According to Mr. Masiyiwa, in Rwanda’s case agility has a vital role to play. “It’s incredibly efficient when it comes to creating an environment for business, with light-touch regulation and real ease in cutting through bureaucracy to talk to the right people.”
He believes it is a cultural issue that starts at the top. “I remember meeting the President at a conference in New York. I pitched an idea at him, and then flew to London. That night I got a call from a Rwandan minister, who asked about the conversation I’d had with the President. I asked her what time it was there. ‘Two a.m.’ she said. ‘I need to be sure I’ve rung you when I see the President in the morning.’”
Mr. Ngirente stressed the extent to which the country’s focus is on involving everybody in government, particularly young people. “In every sector, we have agile young people, and we aim to help make sure their ideas can come to reality.”
In particular, he believes this approach has had a positive impact on youth’s view of agriculture. Fifteen years ago, he said, young people had little or no interest in the sector. Today, young people armed with degrees in engineering and economics are queuing up to get involved.

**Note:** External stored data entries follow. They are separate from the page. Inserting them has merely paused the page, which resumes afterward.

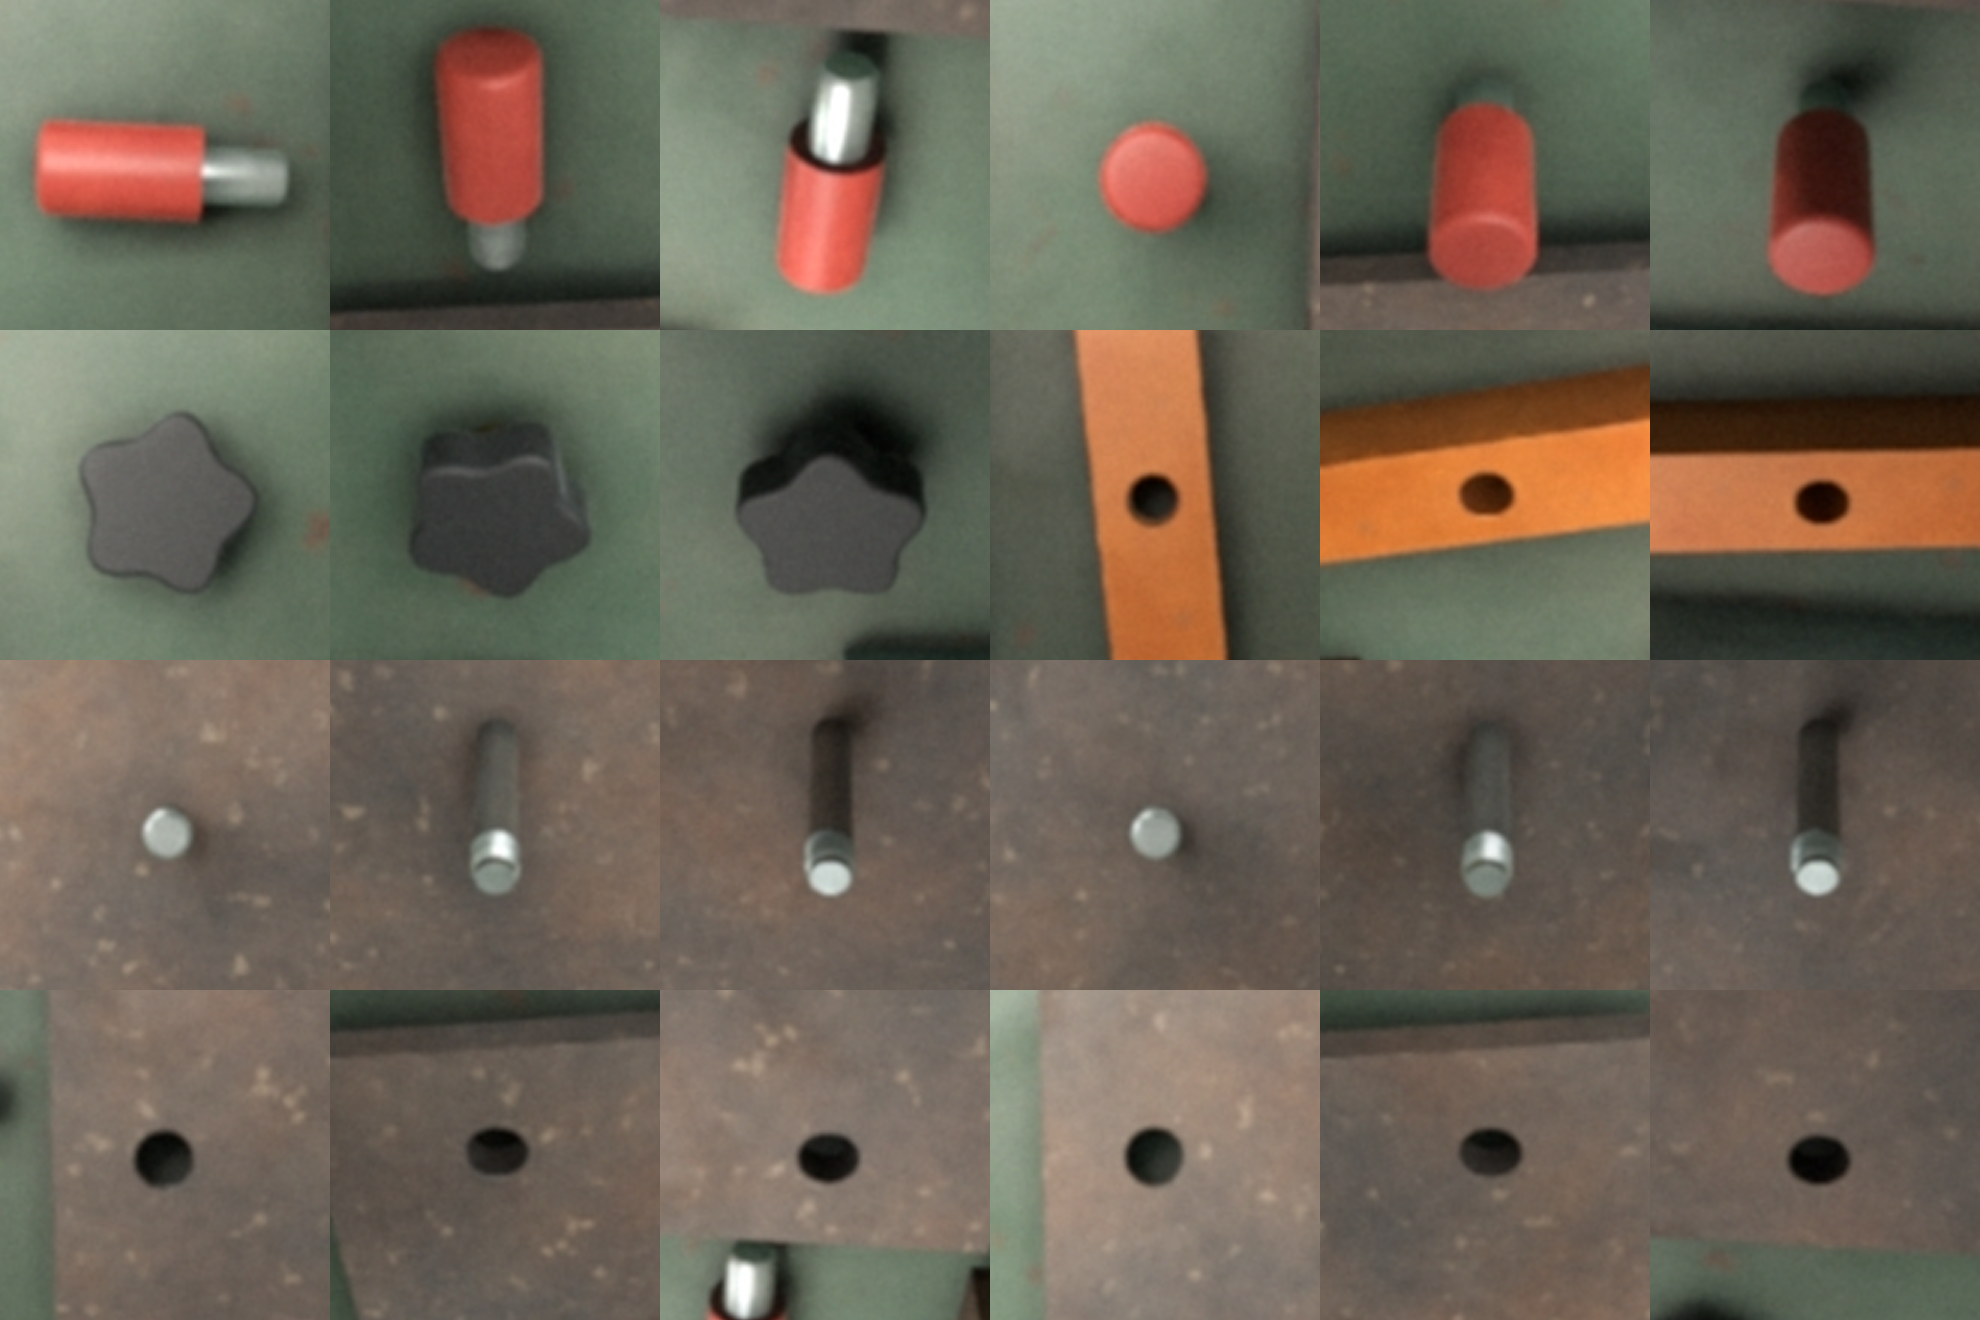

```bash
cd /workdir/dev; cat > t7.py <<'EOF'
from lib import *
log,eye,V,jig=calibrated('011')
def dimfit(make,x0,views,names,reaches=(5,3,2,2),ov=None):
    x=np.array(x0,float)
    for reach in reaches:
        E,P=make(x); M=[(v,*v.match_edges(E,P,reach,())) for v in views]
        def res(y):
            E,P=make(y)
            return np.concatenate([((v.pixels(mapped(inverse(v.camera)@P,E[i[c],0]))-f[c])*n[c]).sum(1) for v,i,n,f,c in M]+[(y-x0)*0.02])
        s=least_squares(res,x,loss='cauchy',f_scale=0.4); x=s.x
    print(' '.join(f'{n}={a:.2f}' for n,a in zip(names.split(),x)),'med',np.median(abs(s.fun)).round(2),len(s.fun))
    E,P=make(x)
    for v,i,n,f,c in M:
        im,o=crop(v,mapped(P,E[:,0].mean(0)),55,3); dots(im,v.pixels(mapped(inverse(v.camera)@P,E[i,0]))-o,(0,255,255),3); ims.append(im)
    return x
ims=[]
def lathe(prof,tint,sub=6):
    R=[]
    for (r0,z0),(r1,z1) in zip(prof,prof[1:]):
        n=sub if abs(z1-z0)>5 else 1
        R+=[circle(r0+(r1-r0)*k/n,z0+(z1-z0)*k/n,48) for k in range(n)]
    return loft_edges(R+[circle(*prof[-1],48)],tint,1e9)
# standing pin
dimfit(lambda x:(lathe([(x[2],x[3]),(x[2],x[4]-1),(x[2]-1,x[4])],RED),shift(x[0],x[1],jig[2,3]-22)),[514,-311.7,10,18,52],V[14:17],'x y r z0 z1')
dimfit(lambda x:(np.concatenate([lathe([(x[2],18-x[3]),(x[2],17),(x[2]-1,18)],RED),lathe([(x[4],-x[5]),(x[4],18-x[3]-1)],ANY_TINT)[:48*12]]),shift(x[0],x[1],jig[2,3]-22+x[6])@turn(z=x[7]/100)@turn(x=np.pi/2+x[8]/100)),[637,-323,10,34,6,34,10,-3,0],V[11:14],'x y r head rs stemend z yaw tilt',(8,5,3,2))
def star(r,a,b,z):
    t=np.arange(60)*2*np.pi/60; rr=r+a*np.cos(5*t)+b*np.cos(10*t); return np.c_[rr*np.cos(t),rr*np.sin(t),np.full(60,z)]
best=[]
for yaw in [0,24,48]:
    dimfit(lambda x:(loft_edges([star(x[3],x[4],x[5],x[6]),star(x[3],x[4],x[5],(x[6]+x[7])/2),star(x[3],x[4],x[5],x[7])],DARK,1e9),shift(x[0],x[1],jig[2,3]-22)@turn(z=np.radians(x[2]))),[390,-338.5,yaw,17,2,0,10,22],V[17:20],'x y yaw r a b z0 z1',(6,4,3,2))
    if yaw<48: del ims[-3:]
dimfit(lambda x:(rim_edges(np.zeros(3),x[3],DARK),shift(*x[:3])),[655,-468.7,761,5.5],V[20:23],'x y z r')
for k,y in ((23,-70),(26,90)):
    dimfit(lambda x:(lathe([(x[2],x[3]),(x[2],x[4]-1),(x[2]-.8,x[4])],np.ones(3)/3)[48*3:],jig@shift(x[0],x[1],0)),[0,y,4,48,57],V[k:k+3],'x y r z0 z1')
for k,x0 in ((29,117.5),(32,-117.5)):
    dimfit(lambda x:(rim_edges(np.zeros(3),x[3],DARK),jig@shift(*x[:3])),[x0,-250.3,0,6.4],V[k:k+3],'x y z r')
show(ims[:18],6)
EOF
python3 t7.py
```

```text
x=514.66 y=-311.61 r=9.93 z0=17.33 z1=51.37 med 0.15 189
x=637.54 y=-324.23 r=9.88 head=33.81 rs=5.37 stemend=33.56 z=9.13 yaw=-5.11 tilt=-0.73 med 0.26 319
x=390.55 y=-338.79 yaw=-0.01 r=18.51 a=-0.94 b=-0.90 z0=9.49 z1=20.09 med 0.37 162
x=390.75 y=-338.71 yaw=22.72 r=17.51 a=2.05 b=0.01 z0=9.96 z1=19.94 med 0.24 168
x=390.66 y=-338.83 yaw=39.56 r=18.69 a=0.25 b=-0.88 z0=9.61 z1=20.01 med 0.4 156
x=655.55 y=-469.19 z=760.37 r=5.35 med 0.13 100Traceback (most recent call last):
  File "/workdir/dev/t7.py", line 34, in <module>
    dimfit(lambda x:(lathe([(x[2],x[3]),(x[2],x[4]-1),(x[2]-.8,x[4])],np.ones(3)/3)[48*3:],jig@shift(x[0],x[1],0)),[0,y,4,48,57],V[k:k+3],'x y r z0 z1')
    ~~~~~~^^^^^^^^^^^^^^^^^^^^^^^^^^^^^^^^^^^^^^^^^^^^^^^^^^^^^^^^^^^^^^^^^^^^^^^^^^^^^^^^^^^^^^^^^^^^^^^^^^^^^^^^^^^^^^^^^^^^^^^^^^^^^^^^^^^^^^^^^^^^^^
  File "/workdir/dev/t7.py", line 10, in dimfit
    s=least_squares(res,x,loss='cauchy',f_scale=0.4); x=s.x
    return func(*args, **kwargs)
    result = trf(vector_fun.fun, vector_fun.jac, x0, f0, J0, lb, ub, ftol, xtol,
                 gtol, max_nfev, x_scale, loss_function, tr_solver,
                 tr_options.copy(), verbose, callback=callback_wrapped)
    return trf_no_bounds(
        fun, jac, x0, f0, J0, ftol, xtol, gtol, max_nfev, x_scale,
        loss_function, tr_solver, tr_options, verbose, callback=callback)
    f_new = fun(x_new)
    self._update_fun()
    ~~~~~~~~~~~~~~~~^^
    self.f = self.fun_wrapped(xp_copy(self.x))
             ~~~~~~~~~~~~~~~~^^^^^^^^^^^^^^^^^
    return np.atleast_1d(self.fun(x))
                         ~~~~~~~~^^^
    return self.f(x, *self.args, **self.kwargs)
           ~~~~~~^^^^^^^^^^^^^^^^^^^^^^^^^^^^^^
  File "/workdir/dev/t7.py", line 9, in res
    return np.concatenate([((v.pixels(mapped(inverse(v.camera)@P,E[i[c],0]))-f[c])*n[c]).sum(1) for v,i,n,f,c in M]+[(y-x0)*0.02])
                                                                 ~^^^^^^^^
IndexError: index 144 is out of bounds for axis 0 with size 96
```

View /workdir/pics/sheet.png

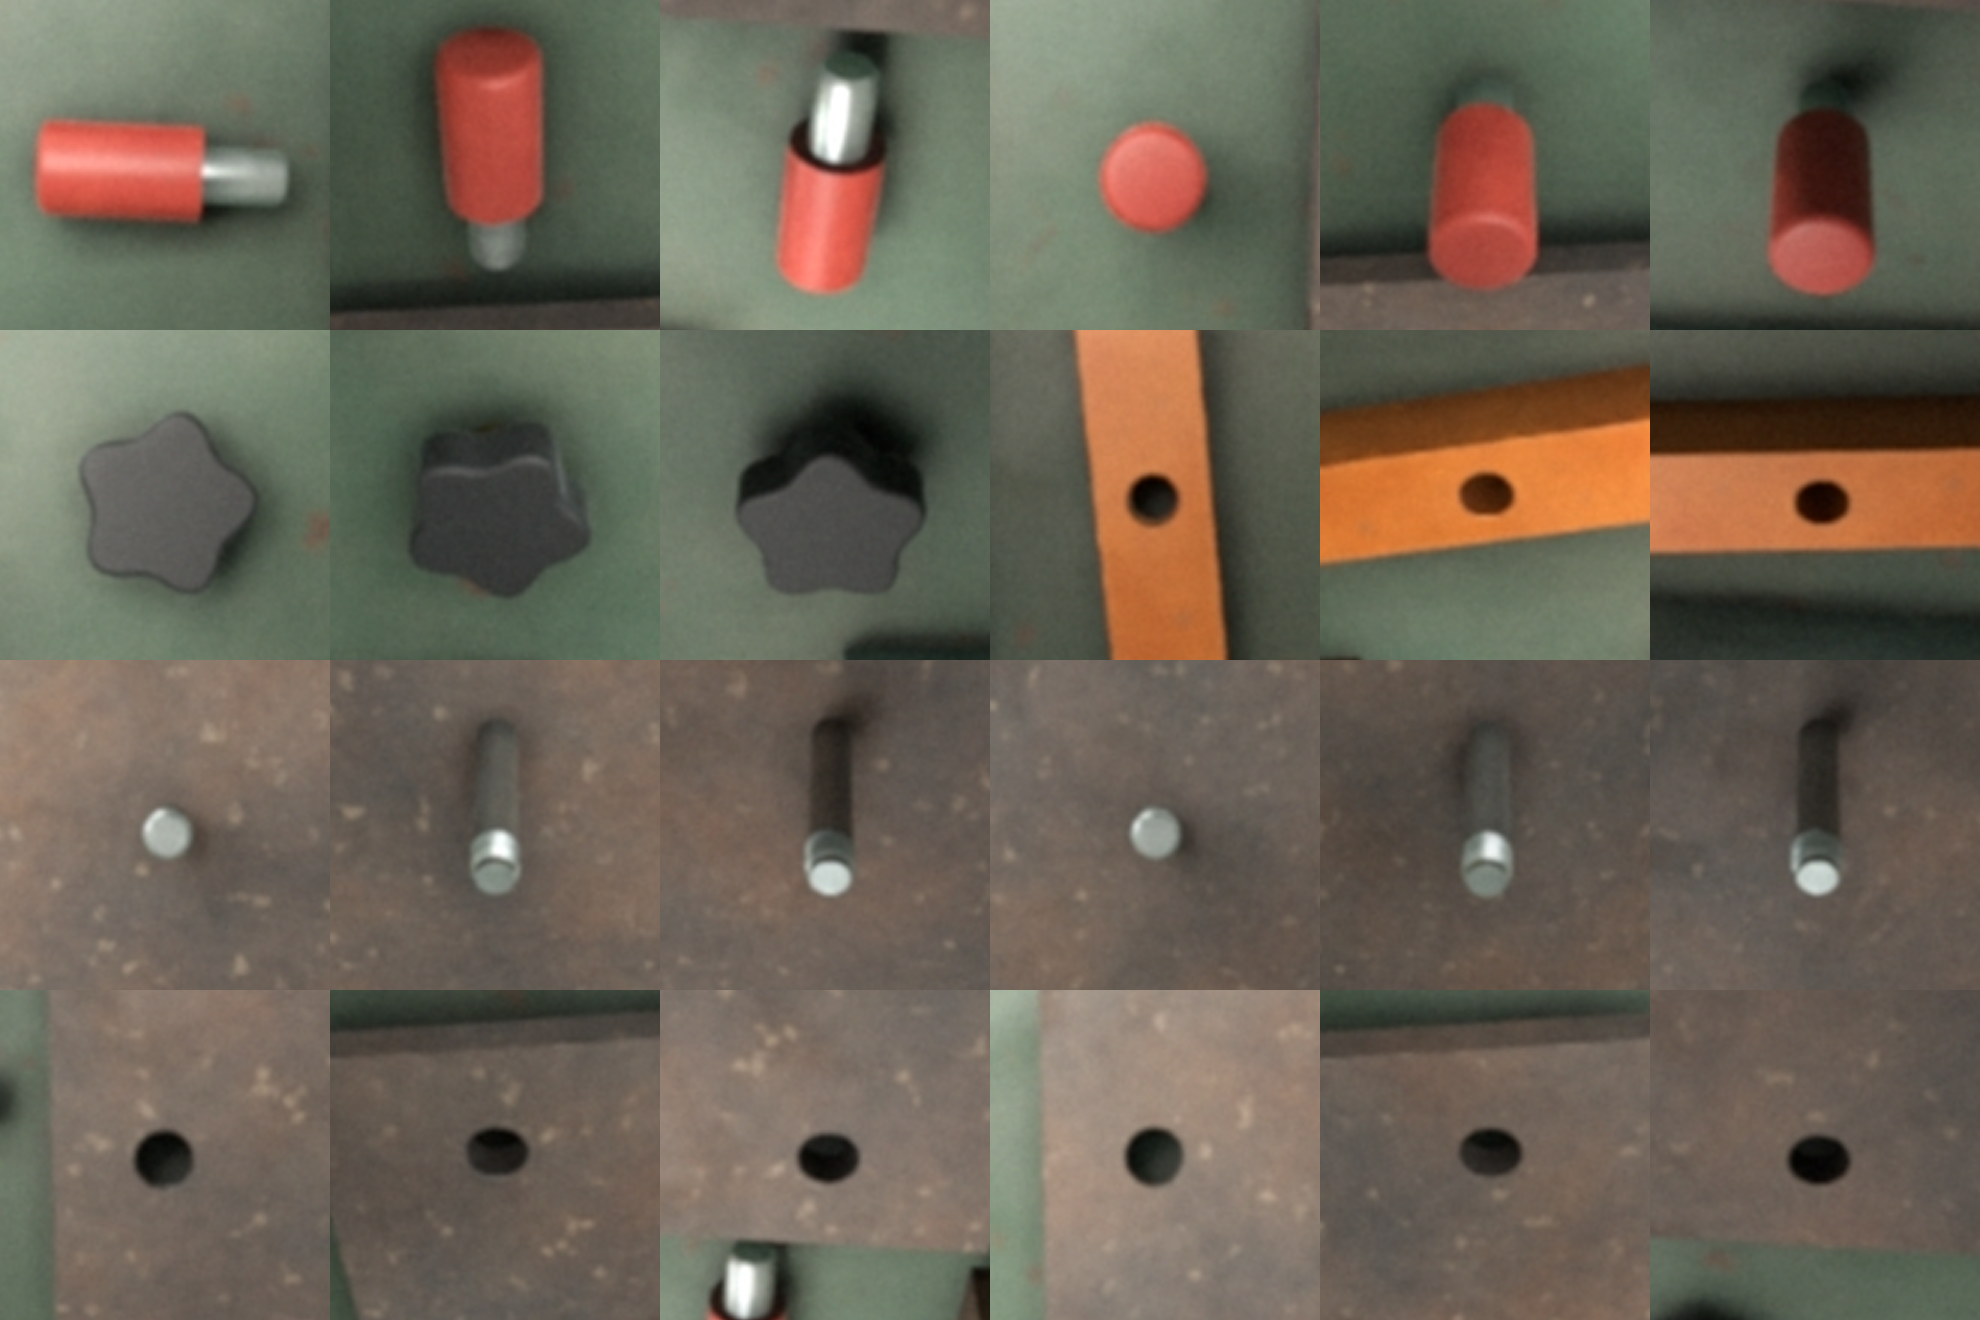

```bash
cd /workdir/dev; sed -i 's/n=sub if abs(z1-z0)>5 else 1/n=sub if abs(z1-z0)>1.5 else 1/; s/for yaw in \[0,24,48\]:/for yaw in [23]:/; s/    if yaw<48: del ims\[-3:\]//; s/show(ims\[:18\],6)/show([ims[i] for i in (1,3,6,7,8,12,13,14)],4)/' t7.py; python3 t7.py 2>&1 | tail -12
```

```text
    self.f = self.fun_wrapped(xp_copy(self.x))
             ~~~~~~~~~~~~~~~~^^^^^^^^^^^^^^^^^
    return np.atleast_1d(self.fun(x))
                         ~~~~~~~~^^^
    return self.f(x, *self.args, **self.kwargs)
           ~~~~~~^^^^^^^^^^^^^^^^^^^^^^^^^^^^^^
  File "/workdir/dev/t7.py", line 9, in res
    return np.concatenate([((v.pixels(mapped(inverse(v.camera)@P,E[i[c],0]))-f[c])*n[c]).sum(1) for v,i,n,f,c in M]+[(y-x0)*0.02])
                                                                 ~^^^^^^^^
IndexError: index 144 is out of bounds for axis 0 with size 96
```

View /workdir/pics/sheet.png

Strive Masiyiwa was quick to point out that innovation, particularly in farming, is not all about apps and technology. “The entrepreneur recognises a problem that can be solved. For example, a team of young entrepreneurs in Kenya saw that women were getting up at four a.m. to buy vegetables to sell on the streets of Nairobi. Now, the team do the buying instead and deliver it to the women, using cold-storage facilities to keep the produce fresh. And the women can get up at seven a.m. instead.”
Mr. Singer echoed this sentiment, pointing out that innovation is often more in the business model than in technology. “Often the problem lies in ensuring that ideas are adopted, that investor money comes in,” he said. The best entrepreneurs, he continued, see a problem and devise a solution.
Start-ups that develop a solution and then look for a problem to solve it are likely to fail.